Gaeco enfrenta renúncia coletiva após pedido de soltura em operação no Maranhão

Dez promotores do Gaeco deixam cargos em resposta à manifestação da Procuradoria-Geral de Justiça do Maranhão pelo relaxamento de prisões

Gaeco enfrenta renúncia coletiva após pedido de soltura em operação no Maranhão
Prefeito Paulo Curió, um dos presos na operação Tântalo 2 em Turilândia, Maranhão. Foto:

Dez promotores do Gaeco renunciam após PGJ do Maranhão pedir soltura de autoridades presas na operação Tântalo 2.

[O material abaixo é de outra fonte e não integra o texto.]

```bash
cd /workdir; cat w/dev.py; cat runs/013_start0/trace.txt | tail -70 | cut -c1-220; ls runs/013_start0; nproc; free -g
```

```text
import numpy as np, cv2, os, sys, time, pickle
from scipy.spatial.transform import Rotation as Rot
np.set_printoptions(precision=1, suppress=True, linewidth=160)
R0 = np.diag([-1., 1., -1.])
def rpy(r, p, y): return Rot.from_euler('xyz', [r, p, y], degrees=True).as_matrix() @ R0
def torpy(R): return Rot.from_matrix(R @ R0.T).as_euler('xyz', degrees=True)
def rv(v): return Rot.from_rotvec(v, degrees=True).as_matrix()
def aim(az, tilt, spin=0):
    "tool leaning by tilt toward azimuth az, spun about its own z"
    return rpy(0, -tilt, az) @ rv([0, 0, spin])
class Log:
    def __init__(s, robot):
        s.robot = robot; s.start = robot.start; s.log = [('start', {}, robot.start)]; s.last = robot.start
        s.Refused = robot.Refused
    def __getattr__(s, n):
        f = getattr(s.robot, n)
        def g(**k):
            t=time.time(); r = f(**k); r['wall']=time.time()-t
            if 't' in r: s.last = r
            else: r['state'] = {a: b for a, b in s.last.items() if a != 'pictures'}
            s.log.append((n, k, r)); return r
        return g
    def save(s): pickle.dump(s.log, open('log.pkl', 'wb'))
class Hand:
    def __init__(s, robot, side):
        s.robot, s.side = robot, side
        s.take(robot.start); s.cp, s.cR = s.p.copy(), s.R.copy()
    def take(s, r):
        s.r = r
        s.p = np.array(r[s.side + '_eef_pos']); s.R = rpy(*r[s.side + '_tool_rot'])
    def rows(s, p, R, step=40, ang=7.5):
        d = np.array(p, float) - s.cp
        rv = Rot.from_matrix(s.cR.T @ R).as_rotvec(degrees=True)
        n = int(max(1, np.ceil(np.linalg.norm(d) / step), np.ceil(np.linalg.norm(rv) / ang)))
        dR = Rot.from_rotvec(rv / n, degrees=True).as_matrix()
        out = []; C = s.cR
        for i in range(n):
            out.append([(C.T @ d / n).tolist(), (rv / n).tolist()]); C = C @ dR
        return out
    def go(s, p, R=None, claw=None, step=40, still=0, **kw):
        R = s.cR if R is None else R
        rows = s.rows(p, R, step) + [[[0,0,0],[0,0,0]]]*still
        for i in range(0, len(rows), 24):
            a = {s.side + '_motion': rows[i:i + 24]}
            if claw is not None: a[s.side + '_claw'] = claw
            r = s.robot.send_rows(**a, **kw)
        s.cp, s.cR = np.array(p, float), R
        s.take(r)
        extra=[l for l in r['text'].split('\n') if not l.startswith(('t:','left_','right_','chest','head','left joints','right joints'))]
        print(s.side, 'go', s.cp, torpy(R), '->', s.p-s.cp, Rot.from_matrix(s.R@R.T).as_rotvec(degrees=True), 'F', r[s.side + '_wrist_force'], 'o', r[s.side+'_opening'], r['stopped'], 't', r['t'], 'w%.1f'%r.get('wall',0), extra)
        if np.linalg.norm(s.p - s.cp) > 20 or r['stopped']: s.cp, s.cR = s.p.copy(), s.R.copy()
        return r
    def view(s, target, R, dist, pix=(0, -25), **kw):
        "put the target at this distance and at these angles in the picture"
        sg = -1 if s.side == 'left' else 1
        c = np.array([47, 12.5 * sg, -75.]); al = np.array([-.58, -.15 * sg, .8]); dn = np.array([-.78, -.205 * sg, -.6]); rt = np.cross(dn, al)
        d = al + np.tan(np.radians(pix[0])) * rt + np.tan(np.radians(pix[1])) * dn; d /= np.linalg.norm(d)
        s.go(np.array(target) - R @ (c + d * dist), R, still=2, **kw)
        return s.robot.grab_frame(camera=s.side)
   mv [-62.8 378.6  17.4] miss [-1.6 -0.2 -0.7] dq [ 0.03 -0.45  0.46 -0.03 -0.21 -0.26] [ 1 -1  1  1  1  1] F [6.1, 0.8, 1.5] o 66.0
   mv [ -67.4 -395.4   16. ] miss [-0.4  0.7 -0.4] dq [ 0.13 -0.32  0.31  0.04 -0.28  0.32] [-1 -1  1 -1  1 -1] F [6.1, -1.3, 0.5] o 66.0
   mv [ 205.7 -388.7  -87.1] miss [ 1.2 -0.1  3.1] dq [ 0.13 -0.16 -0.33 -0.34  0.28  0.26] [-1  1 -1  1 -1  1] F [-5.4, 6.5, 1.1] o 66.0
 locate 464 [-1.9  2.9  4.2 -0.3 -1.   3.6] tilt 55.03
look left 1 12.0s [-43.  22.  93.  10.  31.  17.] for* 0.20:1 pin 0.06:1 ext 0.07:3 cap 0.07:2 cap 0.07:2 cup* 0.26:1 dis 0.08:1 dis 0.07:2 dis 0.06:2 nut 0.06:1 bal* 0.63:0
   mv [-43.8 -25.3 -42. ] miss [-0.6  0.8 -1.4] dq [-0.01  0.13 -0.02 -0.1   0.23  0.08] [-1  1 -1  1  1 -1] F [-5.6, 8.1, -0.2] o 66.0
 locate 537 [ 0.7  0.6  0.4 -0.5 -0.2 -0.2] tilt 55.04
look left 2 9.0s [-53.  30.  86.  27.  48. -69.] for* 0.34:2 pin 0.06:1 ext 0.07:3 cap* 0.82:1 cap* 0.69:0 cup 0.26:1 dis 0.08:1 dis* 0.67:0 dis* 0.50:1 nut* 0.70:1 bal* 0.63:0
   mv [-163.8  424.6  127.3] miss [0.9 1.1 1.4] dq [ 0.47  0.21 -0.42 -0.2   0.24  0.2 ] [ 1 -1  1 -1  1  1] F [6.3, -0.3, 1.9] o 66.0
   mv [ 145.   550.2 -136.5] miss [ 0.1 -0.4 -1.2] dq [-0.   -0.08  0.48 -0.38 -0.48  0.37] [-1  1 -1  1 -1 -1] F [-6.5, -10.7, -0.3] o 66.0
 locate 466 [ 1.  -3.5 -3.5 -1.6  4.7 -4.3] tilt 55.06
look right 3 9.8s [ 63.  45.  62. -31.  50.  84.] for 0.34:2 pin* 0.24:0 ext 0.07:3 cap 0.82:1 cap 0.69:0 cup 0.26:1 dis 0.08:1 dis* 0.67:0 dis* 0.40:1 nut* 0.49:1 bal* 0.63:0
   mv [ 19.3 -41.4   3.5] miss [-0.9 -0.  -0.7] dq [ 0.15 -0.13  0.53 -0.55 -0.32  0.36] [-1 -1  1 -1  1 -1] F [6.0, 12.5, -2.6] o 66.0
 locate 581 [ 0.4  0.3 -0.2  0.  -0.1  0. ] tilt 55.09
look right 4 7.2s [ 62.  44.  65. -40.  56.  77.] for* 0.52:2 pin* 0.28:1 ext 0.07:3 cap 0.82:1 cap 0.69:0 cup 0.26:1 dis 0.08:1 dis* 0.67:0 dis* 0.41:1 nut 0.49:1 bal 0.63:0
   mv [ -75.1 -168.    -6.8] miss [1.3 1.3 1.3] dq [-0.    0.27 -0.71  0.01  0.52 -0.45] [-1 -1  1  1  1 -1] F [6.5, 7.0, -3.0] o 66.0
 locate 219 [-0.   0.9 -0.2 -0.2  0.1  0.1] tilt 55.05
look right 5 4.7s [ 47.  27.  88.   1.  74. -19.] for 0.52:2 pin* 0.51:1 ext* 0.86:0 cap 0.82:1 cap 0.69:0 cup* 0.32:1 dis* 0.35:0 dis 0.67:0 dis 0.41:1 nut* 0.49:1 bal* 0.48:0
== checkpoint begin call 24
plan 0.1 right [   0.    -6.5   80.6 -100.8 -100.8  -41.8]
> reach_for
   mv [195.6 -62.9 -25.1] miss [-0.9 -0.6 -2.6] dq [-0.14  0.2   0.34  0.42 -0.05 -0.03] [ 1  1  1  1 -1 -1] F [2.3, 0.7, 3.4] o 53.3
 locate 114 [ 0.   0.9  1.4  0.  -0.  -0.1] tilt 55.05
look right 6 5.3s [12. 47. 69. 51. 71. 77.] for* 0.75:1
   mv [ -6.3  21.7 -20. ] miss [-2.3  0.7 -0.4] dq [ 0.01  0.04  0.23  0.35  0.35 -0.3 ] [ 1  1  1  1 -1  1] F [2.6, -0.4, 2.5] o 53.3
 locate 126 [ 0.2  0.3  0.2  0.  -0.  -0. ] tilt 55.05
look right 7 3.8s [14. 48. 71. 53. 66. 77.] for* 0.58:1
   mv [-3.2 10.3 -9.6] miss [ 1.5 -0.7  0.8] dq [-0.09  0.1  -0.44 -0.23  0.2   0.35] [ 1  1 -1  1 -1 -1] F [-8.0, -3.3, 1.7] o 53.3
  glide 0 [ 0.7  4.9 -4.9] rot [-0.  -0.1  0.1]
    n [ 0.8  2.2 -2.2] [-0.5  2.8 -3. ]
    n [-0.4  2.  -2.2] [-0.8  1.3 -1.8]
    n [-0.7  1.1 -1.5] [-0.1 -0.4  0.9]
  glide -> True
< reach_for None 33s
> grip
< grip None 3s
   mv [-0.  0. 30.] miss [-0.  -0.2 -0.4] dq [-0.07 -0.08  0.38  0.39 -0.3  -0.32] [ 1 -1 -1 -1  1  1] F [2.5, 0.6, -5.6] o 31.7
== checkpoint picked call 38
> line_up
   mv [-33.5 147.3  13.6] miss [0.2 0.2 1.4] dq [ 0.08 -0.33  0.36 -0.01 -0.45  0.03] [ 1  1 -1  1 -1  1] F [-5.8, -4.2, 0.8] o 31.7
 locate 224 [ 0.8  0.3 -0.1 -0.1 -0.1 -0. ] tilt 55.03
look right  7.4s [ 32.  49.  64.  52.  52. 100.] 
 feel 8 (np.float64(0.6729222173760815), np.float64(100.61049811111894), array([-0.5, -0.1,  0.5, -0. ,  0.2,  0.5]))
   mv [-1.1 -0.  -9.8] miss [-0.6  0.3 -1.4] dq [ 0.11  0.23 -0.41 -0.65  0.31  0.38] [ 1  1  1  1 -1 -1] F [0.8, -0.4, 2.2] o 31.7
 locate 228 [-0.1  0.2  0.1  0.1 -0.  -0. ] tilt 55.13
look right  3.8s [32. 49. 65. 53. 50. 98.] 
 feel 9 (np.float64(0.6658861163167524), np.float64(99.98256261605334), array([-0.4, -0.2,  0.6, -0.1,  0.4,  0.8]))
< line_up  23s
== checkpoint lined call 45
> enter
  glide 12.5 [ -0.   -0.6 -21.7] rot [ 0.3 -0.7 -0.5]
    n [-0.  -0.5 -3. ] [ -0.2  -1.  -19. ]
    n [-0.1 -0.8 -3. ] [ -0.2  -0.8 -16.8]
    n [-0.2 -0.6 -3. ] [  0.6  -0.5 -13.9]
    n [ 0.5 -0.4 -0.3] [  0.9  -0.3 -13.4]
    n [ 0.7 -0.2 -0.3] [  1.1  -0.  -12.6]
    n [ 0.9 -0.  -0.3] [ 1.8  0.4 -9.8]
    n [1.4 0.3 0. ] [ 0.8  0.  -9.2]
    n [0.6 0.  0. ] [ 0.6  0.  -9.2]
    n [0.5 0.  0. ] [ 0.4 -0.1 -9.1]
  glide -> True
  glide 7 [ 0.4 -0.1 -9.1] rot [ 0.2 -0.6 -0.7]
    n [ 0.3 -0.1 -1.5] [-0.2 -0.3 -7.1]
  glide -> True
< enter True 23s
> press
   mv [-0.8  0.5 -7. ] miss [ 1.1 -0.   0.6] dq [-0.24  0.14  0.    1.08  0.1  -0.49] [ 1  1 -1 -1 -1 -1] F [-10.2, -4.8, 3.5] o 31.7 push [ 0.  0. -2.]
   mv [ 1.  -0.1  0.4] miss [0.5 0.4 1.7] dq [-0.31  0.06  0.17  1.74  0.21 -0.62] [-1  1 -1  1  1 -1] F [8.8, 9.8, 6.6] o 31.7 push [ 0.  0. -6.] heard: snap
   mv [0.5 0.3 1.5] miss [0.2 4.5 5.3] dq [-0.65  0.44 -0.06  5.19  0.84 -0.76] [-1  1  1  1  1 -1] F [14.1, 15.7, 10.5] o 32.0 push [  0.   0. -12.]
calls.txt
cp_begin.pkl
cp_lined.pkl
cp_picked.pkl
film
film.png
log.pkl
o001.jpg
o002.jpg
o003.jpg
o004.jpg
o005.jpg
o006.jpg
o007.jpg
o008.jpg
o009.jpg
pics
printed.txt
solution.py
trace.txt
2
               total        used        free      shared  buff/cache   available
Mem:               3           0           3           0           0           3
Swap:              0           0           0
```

Contexto da renúncia coletiva do Gaeco após pedido de soltura no Maranhão

Gaeco enfrenta renúncia coletiva após pedido de soltura em operação no Maranhão. Em dezembro de 2025, o Ministério Público do Maranhão (MP-MA) prendeu o prefeito de Turilândia, Paulo Curió (União Brasil), a vice-prefeita Tânya Mendes (PRD) e todos os vereadores do município durante a operação Tântalo 2. O pedido de soltura dessas autoridades, apoiado pela Procuradoria-Geral de Justiça do Maranhão (PGJ-MA), gerou reação imediata dos promotores do Gaeco, que entregaram pedido de exoneração coletiva dos cargos. Segundo eles, a manifestação da PGJ diverge do entendimento técnico-jurídico e compromete a atuação contra o crime organizado.

Decisão judicial e fundamentação sobre o pedido de liberdade

A desembargadora-relatora Maria da Graça Peres Soares Amorim, da 3ª Câmara de Direito Criminal, negou a soltura solicitada pelos detidos e sustentada pela PGJ-MA. No entanto, concedeu prisão domiciliar a uma das investigadas, que enfrenta câncer de útero, por questões humanitárias. Em sua decisão, a magistrada destacou que o Judiciário não está amarrado à manifestação do Ministério Público para manter ou revogar prisões preventivas, reforçando a autonomia da Justiça. A jurisprudência do Supremo Tribunal Federal (STF) confirma que a manutenção da prisão preventiva pode ocorrer mesmo com manifestação favorável do MP.

Impactos institucionais da renúncia coletiva no combate ao crime organizado

A renúncia coletiva dos promotores do Gaeco reflete um conflito interno diante das estratégias adotadas pela PGJ-MA. Os promotores afirmam que a decisão prejudica a credibilidade das investigações complexas e enfraquece as medidas cautelares essenciais para a repressão qualificada de organizações criminosas. Eles também informaram que prepararão um relatório detalhado das atividades para facilitar a transição de equipes. O episódio evidencia desafios institucionais no Ministério Público maranhense e pode impactar o combate ao crime organizado no estado.

Posicionamento da Procuradoria-Geral de Justiça do Maranhão

O Procurador-Geral de Justiça, Danilo José de Castro Ferreira, ressaltou que todas as ações estão conformes à Constituição Federal e à legislação vigente. Ele explicou que medidas mais gravosas, como a prisão preventiva, devem ser aplicadas somente quando estritamente necessárias, sendo legítima a utilização de outras medidas cautelares eficazes e proporcionais. Ferreira também destacou o sucesso da operação Tântalo 2, que gerou provas relevantes e protegeu o andamento das investigações. Sobre a renúncia, afirmou que mudanças administrativas são naturais e não comprometem a continuidade das ações estratégicas do MP-MA.

Perspectivas para o futuro do Gaeco e das investigações

Em meio à renúncia coletiva, a PGJ-MA já anunciou a nomeação do procurador Haroldo Paiva de Brito como novo chefe do Gaeco. A continuidade das investigações e a estabilidade institucional permanecem sob atenção, considerando o impacto do episódio no combate às organizações criminosas no Maranhão. A situação coloca em evidência o equilíbrio delicado entre diferentes órgãos do sistema de justiça, a necessidade de alinhamento técnico-jurídico e a importância das medidas cautelares para a eficácia das ações investigativas.